While OpenAI has reportedly missed user and revenue targets

Google is preparing a major new investment in AI firm Anthropic that could reach as much as $40 billion, in one of the largest deals yet in the rapidly expanding AI sector.
As reported by Bloomberg, The proposed agreement would begin with an initial $10 billion cash injection from Google, valuing Anthropic at around $350 billion.
That matches the company’s valuation from a funding round earlier this year, before any additional investment is included.
A further $30 billion could follow if Anthropic meets certain performance targets, potentially bringing Google’s total commitment to $40 billion.
The move signals intensifying competition among major tech firms to secure both cutting-edge AI models and the vast computing infrastructure required to run them.
Anthropic has attracted significant attention in recent months, driven by growing demand for its AI model Claude and its coding-focused tools.
The company says its annual revenue run rate has surpassed $30 billion, up sharply from $9 billion at the end of 2025.
Its product “Claude Code”, designed to assist software developers, has seen particularly strong uptake.

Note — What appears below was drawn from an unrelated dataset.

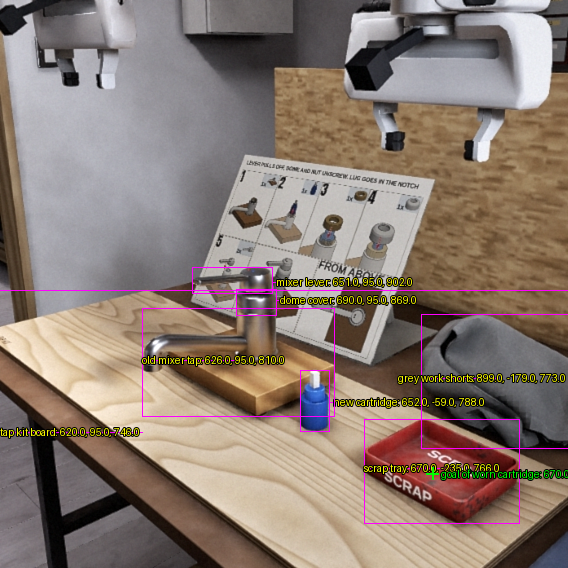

“Our users tell us Claude is increasingly essential to how they work,” said Anthropic’s chief executive Dario Amodei. “We need to build the infrastructure to keep pace with rapidly growing demand.”
Compute capacity central to the deal
Alongside funding, the agreement would give Anthropic expanded access to Google Cloud infrastructure.
Google is expected to provide up to five gigawatts of computing capacity over the next five years, with the possibility of additional resources beyond that.
Such capacity is critical for training and operating advanced AI systems, which require enormous processing power.
Google’s proprietary tensor processing units (TPUs), are likely to play a key role.
The investment also strengthens Google’s position in cloud computing, where demand has been boosted by AI workloads.
The company reported that Google Cloud revenue rose 36% last year to $58.7 billion.
Rival tech giants step up spending
Google is not alone in backing Anthropic.
Amazon recently expanded its own partnership with the firm, committing $5 billion upfront with the option to invest up to $25 billion in total. That builds on a previous $8 billion investment, making Amazon one of Anthropic’s largest backers.
As part of that agreement, Anthropic has pledged to spend $100 billion over the next decade on Amazon’s cloud services and custom-designed AI chips.
Amazon chief executive Andy Jassy said the arrangement “reflects the progress we’ve made together on custom silicon”.
The scale of investment suggests how AI has become a central battleground for the world’s largest technology firms.
Companies including OpenAI and others are also securing tens of billions of dollars to expand their capabilities, fuelling a surge in spending across the industry.
OpenAI, which is planning to go public this year, has failed to reach its targets for new users and revenue in recent months, according to the Wall Street Journal, which quotes unnamed sources, leading to speculation over ‌whether it will be able to support its expenditure on infrastructure.
Amazon said in February it would invest $50 billion in OpenAI, which has indicated it plans to spend more than $100 billion on Amazon’s services.
Amazon has also told investors it expects capital spending to reach $200 billion this year, largely directed towards expanding datacentres and equipping them with the chips needed to support AI systems.